Over at Science After Sunclipse, Blake has post discussing some Star Trek: TNG history, in which I happen to have some involvement.
Reverse the Baryon Flux Polarity!
The details involve the episode Starship Mine
In the annals of nitpickery, “Starship Mine” has a certain infamy. The “baryon sweep” which causes the evacuation of the ship is, we are told, a periodic maintenance procedure which must be performed in order to clear away “baryon particles” which build up when a starship travels using its warp drive. Any stickler for jargon accuracy will happily tell you that baryons are a class of subatomic particles which includes protons and neutrons, so that sweeping away the baryons would rip apart every atom in the Enterprise.
Here’s the backstory: I went to high school with one of the members of the Star Trek staff, Naren Shankar, and we kept in much better touch in those days — we still went home for the holidays and got together. He was the science consultant at the time this episode was written (he later joined the writing staff), and was looking for an excuse for the Enterprise to be in spacedock, devoid of personnel — he had in mind some kind of procedure analogous to degaussing a submarine, and bounced the idea off of me. Rather than suggest some new, made-up particle, I suggested a more generic “exotic-antibaryon sweep;” the idea being that there were some long-lived particles, unknown to us in the 20th century, that could be picked up by the spaceship. However, that was shortened to “Baryon sweep” at some point in the script-polishing process.
Blake considers this as a possibility.
However! We are told that the “baryons” which must be removed build up when a starship is travelling at warp speed. When you move through warp space, you travel at the speed of plot: the laws of physics are those which make for convenient storytelling. Who’s to say that quark combinations which fall apart in ordinary space can’t endure in warp or subspace? As it happens, in the sixth-season episode “Schisms”, a substance called “sonalagen” is trotted out which is said to be stable only in subspace, so within the framework of the show there’s precedent for this kind of dodge.
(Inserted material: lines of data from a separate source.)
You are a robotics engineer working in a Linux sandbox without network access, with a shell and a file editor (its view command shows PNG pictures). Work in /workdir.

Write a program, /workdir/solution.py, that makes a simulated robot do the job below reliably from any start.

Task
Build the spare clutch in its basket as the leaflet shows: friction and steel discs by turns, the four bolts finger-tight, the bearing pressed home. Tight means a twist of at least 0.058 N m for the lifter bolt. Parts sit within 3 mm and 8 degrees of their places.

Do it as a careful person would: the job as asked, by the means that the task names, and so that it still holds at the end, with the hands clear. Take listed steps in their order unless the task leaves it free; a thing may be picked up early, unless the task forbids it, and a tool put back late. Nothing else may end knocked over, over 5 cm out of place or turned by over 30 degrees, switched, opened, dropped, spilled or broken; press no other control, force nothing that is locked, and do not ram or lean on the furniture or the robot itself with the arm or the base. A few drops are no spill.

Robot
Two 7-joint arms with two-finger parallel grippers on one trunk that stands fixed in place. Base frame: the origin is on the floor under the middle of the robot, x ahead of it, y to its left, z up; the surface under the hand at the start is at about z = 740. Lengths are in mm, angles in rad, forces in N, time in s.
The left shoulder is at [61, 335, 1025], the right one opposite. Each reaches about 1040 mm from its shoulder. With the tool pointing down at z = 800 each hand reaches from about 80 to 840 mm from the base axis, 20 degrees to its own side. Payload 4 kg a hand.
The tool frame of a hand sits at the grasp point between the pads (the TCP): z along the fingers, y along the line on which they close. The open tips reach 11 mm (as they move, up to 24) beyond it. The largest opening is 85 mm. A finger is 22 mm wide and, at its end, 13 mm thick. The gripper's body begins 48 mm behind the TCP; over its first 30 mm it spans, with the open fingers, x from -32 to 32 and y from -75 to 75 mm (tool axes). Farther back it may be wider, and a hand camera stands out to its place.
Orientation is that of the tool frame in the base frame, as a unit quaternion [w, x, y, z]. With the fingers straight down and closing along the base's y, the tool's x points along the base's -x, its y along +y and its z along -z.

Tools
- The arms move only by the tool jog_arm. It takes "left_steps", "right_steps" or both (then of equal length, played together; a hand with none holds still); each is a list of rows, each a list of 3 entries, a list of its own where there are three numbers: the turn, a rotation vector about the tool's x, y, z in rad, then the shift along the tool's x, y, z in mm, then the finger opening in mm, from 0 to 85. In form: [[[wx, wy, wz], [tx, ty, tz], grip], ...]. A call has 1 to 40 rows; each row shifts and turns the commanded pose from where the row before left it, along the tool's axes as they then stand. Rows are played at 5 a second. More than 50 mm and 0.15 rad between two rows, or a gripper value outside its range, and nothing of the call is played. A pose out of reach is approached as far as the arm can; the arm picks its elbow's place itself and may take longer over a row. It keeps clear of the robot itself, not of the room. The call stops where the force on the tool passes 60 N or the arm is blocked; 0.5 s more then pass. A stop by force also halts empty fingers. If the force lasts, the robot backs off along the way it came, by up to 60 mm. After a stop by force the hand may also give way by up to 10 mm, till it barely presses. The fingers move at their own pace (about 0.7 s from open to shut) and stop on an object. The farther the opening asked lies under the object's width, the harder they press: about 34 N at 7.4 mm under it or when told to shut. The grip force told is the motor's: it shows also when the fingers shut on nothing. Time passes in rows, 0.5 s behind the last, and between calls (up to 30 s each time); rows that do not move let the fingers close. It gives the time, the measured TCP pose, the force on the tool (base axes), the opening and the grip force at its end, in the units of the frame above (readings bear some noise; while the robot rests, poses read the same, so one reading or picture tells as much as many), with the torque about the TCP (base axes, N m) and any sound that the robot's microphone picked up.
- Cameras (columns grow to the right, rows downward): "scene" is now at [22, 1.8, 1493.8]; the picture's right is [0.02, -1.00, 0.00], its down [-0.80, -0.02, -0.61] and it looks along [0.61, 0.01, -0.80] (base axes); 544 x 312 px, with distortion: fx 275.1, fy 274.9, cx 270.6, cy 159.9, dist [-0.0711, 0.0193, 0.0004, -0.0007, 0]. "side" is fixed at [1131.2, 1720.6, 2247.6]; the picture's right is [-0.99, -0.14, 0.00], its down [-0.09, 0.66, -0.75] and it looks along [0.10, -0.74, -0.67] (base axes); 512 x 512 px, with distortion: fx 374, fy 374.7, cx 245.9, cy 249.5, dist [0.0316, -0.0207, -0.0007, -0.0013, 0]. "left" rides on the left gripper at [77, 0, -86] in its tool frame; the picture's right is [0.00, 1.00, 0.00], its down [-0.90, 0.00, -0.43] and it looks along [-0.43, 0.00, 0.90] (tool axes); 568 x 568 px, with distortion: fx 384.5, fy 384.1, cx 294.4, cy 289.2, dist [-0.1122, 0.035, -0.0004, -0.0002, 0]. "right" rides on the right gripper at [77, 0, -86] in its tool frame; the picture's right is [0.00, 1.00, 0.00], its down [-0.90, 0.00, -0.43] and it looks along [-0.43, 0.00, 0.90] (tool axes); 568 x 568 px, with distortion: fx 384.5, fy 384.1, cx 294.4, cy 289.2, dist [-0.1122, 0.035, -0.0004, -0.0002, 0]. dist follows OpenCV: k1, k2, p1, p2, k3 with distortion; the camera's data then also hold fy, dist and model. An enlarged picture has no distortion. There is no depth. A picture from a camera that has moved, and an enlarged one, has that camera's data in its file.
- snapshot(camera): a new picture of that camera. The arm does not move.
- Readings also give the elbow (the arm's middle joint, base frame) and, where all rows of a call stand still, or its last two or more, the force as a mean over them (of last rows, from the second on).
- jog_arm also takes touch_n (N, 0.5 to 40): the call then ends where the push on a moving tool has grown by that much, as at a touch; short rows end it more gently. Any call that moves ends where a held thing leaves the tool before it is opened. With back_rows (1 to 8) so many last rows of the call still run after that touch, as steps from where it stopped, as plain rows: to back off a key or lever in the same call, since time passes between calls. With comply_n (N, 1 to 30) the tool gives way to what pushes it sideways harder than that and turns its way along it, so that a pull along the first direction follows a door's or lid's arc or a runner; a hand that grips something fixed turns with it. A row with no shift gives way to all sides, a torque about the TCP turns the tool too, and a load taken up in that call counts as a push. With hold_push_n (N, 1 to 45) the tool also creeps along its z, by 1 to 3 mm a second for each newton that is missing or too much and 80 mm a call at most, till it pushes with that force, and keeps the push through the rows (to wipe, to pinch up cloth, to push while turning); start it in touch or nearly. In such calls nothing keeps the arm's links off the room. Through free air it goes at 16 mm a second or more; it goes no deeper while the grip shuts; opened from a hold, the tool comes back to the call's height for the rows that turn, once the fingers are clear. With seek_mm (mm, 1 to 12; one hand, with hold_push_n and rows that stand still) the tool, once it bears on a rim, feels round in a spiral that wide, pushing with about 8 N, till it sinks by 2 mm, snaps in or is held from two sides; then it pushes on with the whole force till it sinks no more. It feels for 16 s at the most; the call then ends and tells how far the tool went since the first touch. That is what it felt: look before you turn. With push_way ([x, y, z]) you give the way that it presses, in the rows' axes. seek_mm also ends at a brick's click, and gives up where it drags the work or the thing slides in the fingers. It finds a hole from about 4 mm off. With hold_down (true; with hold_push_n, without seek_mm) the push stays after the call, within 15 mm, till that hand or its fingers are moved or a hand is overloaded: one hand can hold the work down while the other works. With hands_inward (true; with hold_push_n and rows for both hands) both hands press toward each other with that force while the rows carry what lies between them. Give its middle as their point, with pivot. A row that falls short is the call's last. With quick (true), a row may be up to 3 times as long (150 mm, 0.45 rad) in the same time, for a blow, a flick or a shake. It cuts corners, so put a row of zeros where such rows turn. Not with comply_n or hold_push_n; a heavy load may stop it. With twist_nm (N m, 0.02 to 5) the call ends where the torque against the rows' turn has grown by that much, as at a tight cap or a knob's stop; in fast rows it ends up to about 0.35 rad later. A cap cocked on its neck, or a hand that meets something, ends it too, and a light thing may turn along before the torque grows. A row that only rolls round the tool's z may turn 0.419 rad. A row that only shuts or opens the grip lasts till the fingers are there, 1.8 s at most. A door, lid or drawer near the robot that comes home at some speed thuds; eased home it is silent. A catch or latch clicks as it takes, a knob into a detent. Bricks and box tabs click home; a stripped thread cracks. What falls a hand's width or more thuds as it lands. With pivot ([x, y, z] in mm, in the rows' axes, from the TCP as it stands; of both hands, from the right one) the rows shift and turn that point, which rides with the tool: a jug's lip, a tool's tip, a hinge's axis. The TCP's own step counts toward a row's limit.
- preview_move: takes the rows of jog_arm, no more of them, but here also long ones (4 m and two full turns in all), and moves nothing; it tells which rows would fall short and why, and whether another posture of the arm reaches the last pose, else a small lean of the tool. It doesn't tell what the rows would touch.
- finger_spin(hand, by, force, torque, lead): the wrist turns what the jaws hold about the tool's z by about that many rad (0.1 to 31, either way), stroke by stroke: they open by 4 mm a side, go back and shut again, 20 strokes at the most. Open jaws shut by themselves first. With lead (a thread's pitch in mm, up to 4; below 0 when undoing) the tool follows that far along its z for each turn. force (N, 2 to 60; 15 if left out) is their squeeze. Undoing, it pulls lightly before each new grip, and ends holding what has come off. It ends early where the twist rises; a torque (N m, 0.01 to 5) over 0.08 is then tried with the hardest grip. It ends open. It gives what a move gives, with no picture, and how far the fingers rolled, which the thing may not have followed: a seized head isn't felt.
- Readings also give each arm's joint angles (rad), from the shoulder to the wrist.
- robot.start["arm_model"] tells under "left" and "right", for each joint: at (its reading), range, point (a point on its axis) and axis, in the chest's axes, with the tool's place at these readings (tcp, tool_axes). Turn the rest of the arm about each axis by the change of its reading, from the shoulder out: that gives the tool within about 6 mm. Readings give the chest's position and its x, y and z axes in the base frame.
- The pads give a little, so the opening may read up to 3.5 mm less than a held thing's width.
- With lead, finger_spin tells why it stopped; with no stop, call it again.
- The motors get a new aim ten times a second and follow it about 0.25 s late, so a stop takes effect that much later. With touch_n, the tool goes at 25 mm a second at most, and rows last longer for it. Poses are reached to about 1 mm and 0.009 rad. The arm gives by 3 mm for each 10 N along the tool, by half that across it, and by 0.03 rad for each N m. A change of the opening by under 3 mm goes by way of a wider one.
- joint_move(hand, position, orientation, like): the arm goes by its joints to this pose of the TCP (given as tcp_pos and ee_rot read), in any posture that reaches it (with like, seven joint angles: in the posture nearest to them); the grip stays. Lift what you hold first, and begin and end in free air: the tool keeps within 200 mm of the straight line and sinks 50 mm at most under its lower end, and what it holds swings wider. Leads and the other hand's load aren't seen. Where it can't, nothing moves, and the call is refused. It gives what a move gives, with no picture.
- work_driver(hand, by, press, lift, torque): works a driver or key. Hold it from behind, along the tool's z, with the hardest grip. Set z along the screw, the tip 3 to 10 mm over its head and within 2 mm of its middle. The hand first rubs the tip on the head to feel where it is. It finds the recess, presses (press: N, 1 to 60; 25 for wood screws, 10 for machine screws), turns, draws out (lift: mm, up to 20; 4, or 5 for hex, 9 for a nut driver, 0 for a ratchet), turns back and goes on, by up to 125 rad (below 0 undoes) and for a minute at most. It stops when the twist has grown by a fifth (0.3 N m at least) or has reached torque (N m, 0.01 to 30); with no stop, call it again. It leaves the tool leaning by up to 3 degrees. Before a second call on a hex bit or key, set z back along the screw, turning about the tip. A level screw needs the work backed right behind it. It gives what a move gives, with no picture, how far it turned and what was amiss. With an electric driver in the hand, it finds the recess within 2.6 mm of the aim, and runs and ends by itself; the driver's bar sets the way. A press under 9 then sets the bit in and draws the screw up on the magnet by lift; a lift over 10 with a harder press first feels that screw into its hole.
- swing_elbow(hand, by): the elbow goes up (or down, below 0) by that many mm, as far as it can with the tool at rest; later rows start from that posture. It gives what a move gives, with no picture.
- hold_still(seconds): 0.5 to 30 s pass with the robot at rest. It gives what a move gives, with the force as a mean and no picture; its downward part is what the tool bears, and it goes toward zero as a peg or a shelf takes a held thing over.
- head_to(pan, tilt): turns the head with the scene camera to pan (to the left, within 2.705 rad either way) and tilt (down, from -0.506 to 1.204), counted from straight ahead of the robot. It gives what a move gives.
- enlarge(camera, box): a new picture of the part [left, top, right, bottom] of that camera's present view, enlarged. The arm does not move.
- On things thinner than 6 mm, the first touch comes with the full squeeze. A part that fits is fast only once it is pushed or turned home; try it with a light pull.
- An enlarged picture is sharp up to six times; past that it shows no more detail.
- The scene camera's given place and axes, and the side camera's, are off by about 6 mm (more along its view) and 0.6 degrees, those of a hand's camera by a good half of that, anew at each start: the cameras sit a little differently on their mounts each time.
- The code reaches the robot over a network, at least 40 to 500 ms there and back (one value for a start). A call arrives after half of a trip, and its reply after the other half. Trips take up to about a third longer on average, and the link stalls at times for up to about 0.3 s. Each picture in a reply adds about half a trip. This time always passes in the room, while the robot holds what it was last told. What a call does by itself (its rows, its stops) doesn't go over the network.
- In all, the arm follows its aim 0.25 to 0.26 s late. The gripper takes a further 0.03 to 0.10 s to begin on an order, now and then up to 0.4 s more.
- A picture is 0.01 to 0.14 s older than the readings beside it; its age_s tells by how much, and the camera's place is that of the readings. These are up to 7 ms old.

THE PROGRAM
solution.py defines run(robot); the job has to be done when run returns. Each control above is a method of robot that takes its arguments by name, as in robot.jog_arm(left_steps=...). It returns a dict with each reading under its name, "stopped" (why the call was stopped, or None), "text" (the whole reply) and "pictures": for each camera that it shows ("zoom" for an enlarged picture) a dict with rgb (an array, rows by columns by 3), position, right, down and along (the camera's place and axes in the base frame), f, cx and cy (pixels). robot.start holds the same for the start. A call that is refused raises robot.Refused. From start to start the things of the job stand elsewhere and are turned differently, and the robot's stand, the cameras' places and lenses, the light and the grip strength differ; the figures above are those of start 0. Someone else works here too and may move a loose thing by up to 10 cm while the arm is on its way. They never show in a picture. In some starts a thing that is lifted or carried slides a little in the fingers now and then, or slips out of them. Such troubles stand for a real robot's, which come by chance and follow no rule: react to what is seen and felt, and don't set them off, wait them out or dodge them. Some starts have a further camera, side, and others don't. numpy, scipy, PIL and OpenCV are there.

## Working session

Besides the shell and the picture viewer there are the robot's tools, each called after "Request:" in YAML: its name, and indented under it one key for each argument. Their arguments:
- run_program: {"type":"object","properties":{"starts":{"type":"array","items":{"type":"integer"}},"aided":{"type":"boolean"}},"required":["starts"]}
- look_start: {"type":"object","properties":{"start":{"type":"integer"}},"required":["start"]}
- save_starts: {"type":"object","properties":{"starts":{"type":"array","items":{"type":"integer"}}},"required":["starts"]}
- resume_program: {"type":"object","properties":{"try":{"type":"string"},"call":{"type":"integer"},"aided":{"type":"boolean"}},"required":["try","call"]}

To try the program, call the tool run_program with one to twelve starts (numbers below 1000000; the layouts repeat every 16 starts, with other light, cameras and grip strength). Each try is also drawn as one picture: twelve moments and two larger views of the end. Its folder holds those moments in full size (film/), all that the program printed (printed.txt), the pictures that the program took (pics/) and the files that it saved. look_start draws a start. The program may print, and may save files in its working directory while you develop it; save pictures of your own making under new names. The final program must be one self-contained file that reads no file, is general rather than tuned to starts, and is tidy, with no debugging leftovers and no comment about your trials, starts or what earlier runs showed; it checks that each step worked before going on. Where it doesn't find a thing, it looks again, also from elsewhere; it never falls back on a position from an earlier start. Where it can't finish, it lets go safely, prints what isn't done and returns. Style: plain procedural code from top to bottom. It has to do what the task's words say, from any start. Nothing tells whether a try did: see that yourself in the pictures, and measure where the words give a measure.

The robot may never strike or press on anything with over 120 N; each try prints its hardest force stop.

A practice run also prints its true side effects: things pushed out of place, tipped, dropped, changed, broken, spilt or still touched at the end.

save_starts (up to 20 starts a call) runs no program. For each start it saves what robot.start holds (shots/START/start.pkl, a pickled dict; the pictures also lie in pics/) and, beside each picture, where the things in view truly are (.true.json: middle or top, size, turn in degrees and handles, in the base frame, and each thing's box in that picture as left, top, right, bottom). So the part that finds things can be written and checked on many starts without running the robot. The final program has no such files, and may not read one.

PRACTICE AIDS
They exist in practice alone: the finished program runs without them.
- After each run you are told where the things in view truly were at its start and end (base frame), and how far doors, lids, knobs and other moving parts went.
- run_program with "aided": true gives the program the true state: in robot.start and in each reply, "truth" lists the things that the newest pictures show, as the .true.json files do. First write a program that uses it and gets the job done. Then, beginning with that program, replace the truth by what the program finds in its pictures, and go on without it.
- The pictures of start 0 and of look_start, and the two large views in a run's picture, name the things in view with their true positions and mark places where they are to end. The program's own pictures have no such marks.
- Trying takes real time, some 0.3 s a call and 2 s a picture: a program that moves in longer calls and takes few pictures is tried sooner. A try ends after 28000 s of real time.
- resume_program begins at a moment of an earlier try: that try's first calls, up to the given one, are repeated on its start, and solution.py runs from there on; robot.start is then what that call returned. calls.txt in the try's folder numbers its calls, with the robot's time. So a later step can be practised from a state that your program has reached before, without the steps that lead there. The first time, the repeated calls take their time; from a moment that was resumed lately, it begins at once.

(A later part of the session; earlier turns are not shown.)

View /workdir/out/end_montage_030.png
The name of the “baryon sweep” would then be understood as a shortened form of, say, “residual exotic baryon sweep”, said elliptically for convenience’s sake even though the short version carries an unfortunate connotation if read naïvely. Inconvenient notations and awkward jargon held onto for “historical reasons” are common enough that this could well count as unexpected realism!
And what Blake figured out, a lot of Trek fans didn’t. As I recall, the discussion following the show on the USENET Star Trek board was pretty damning, along the lines of OMG, they’d destroy all the neutrons and protons! What idiots!, except that while all neutrons and protons are Baryons, not all Baryons are protons or neutrons, so even in the abbreviated form, the phrase isn’t wrong from a physics point of view, just easily misinterpreted. Of course, had I or someone else suggested a yet another new particle, there would have been fans that complained about that.
Starship Mine isn’t the only episode on which I had some influence. I tried to kill Wesley Crusher once (unsuccessfully, obviously), and there are a lot of names in shows that are references to people I know or have met. In fact, in the third-season episode “Yesterday’s Enterprise,” the Klingon outpost planet’s name, “Narendra III,” is a reference to Naren, from someone he knew on the staff.